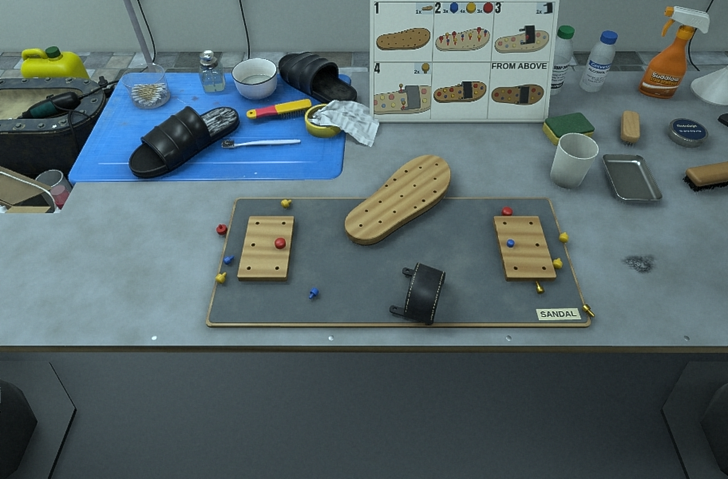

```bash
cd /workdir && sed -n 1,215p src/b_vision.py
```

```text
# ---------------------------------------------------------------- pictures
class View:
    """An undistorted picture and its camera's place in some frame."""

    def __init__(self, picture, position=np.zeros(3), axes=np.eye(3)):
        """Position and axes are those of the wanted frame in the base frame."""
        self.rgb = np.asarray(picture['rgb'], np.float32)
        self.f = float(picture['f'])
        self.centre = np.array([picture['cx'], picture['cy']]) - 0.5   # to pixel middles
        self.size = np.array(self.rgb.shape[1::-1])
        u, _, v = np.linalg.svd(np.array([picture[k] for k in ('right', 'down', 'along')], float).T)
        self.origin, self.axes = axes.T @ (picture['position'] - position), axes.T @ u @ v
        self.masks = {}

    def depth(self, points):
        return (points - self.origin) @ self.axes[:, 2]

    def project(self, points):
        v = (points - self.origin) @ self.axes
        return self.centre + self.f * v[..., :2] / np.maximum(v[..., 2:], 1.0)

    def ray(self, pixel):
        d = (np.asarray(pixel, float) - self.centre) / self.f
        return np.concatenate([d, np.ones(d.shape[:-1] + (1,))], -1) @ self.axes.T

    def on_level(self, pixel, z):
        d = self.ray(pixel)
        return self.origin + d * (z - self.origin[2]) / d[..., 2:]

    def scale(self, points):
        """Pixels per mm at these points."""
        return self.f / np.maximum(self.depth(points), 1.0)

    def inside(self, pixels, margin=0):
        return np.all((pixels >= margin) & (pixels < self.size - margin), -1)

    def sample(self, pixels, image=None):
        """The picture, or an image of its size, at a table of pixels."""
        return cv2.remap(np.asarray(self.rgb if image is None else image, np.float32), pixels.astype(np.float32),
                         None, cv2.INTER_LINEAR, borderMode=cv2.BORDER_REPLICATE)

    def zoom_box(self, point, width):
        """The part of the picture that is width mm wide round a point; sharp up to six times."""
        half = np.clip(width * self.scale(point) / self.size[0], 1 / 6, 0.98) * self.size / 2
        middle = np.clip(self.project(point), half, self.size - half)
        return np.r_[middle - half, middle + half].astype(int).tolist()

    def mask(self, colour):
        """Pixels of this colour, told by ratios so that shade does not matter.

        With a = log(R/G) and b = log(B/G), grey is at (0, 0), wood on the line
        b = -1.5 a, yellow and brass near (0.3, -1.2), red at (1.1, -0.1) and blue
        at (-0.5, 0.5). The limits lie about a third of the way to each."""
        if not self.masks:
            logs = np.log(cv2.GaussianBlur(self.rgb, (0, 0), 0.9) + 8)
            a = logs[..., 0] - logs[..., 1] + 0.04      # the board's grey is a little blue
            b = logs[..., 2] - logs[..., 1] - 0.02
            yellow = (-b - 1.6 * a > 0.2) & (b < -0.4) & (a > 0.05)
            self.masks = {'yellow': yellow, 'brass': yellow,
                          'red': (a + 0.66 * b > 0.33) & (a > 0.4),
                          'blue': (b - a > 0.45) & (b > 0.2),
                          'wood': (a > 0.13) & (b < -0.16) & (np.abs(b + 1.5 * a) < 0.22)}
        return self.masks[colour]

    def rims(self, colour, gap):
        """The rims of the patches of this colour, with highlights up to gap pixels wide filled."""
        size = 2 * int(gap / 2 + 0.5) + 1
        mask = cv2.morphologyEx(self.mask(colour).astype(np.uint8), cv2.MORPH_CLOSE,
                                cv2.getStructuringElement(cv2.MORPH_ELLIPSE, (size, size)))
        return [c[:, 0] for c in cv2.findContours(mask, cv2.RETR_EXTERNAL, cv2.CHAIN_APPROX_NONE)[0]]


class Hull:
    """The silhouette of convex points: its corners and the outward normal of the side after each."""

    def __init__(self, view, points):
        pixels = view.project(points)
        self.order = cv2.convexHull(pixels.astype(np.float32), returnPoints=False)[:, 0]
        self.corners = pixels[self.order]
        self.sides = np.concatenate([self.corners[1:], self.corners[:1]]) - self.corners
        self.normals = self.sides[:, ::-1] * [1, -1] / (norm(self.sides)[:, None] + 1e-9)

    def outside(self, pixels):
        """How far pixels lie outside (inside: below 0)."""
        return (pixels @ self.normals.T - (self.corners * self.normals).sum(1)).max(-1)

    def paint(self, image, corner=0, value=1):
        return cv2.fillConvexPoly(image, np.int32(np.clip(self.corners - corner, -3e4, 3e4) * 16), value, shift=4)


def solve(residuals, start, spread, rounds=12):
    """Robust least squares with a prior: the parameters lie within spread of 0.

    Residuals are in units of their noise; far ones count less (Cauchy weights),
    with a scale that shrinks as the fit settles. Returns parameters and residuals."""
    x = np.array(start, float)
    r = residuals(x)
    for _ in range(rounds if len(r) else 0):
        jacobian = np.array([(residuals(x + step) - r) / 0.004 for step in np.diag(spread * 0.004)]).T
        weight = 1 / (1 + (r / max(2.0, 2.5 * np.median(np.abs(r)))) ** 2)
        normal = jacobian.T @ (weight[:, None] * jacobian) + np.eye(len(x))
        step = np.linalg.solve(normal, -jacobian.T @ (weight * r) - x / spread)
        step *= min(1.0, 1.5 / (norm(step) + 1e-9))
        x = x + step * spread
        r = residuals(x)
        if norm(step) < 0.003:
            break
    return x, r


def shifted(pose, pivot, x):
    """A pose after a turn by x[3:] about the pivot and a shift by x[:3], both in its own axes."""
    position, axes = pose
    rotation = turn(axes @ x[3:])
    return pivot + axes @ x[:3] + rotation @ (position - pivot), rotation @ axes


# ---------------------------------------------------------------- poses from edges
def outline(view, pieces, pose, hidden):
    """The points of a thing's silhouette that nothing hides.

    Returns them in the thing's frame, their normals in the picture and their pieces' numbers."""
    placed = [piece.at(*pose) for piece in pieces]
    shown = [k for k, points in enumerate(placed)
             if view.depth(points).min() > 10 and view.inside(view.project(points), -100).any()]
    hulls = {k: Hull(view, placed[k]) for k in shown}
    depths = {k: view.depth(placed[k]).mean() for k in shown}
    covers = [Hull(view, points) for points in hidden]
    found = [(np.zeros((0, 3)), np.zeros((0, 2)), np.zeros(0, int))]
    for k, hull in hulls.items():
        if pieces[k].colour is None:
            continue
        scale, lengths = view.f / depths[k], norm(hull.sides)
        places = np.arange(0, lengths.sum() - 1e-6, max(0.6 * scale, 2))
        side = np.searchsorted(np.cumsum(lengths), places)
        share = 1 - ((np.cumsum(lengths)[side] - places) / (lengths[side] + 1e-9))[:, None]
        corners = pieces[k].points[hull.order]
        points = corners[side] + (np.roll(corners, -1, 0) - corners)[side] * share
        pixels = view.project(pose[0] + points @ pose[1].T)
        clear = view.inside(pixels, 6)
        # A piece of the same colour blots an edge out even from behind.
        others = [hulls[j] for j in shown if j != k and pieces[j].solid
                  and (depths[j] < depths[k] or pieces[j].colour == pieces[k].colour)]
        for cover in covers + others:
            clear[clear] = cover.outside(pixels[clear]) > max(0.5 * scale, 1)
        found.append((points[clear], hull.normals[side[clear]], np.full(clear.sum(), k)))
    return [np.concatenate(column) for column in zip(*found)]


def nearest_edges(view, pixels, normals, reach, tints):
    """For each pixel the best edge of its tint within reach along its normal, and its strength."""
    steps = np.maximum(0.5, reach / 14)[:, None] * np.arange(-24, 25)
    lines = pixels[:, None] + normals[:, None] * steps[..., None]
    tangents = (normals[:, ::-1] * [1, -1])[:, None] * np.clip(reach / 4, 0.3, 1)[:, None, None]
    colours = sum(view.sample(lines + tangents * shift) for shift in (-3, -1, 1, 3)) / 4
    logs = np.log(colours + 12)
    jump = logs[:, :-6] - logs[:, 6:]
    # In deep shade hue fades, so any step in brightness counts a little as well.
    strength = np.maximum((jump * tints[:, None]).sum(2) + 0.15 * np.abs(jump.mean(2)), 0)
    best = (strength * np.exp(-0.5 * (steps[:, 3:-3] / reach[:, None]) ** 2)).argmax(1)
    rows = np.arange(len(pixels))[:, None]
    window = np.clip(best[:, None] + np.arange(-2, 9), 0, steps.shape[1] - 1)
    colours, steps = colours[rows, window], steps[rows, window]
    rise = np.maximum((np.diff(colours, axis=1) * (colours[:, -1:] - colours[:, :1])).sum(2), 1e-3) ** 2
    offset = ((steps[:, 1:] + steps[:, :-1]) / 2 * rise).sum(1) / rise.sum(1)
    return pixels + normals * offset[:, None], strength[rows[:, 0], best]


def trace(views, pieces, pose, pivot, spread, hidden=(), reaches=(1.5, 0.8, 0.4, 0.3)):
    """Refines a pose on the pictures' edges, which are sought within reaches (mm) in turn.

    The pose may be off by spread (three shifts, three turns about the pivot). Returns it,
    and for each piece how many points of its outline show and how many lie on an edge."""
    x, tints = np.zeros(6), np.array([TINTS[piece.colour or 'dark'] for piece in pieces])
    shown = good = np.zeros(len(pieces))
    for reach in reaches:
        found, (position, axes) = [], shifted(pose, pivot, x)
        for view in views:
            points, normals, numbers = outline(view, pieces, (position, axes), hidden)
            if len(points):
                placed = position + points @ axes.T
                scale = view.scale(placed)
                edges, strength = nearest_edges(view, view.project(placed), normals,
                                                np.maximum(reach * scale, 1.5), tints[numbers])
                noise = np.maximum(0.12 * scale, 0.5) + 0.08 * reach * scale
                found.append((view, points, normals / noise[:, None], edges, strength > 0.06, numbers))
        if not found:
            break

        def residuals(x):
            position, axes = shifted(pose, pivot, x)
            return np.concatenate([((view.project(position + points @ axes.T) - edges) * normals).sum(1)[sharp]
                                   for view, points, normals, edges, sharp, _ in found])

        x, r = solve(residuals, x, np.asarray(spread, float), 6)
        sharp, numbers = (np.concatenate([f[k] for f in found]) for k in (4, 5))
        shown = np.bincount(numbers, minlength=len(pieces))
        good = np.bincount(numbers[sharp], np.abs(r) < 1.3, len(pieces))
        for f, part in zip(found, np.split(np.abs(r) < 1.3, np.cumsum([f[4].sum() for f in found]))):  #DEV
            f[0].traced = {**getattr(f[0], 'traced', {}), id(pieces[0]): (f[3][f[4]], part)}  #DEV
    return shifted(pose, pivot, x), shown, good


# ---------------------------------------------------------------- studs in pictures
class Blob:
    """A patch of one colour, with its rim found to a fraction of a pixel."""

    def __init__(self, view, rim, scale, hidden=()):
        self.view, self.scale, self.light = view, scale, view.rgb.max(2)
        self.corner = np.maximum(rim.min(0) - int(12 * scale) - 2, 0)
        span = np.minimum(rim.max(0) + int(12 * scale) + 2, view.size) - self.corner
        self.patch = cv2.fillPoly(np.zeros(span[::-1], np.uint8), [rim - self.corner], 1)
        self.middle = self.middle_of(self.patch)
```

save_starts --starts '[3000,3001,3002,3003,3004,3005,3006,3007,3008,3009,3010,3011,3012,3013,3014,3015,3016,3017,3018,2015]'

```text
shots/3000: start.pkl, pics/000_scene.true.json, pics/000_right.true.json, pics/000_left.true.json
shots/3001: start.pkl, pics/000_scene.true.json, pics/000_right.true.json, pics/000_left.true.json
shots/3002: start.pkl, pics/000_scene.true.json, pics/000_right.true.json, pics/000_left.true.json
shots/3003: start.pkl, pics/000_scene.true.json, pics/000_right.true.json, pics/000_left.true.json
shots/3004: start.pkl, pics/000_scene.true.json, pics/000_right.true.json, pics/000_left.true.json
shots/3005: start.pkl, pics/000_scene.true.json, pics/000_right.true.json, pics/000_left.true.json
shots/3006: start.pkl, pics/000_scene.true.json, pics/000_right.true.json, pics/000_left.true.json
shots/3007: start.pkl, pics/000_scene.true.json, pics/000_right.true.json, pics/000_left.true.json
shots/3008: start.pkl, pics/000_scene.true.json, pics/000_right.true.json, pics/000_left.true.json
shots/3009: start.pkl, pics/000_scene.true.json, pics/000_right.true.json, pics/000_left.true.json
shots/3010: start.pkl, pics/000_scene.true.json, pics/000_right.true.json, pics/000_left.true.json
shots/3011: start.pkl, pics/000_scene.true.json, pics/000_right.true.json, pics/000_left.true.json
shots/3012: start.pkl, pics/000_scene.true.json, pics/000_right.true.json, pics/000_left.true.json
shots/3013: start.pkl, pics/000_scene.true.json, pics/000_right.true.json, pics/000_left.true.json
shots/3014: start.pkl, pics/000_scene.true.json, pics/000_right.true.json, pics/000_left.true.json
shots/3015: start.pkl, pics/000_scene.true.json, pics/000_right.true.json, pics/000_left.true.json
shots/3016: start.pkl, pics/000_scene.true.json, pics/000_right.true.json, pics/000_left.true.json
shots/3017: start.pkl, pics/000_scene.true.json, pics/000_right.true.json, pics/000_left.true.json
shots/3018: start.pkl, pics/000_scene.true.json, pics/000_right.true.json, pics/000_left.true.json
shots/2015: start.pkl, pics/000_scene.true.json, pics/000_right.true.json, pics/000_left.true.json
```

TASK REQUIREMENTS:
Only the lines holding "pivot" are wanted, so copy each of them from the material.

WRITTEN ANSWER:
def shifted(pose, pivot, x):
    """A pose after a turn by x[3:] about the pivot and a shift by x[:3], both in its own axes."""
    return pivot + axes @ x[:3] + rotation @ (position - pivot), rotation @ axes
def trace(views, pieces, pose, pivot, spread, hidden=(), reaches=(1.5, 0.8, 0.4, 0.3)):
    The pose may be off by spread (three shifts, three turns about the pivot). Returns it,
        found, (position, axes) = [], shifted(pose, pivot, x)
            position, axes = shifted(pose, pivot, x)
    return shifted(pose, pivot, x), shown, good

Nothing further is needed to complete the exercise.